For histological analysis, the lung tissues of mice were stained with H&E and Masson's staining. The degree of lung fibrosis was accessed by alveolitis, fibering and the integrity of the structure. Intact alveoli, a normal interstitium and a few inflammatory cells in the lung tissues were observed in the control group (Fig. 5A). Nevertheless, H&E staining of the BLM-adminstered mice (at 28 days) revealed the extensive destruction of alveoli (collapsed and disappeared), the extensive thickening of the lung interstitium, peribronchial and interstitial infiltrations of inflammatory cells, predominant lymphocytes, and multiple focal fibrotic lesions. There were milder inflammatory infiltrations and the destruction of alveoli following treatment with Bach1 siRNA compared with the BLM group and control siRNA group (Fig. 5A). As shown by Masson's trichrome staining, we observed massive fibrosis (blue dye), the accumulation of inflammatory cells and the extensive destruction of alveoli in the BLM group (Fig. 5B). The same change was detected in the control siRNA group. However, treatment with Bach1 siRNA significantly attenuated these fibrosis-related changes in the mice with BLM-induced fibrosis (Fig. 5B).
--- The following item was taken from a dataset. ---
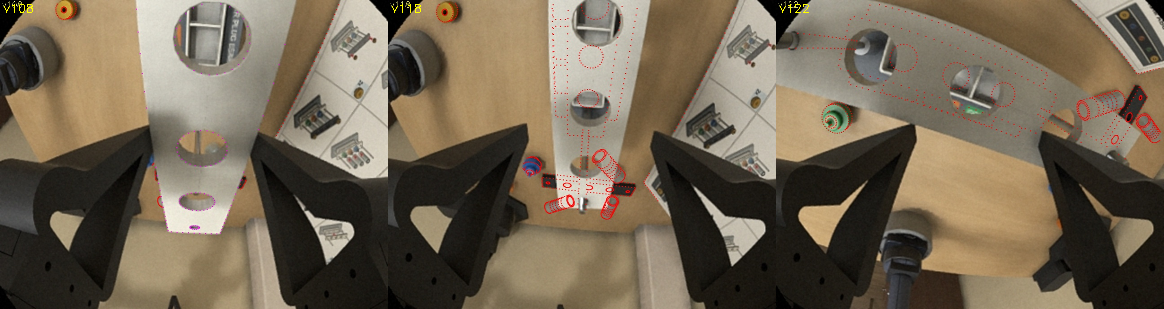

The alveolitis and fibrosis scores indicated that the mice in the Bach1 siRNA group had significantly lower alveolitis and fibrosis scores than those in the BLM group and control siRNA group (P<0.05 and P<0.01; Fig. 5C). Therefore, treatment with Bach1 siRNA potentially inhibits the histopathological progress of BLM-induced lung fibrosis in mice.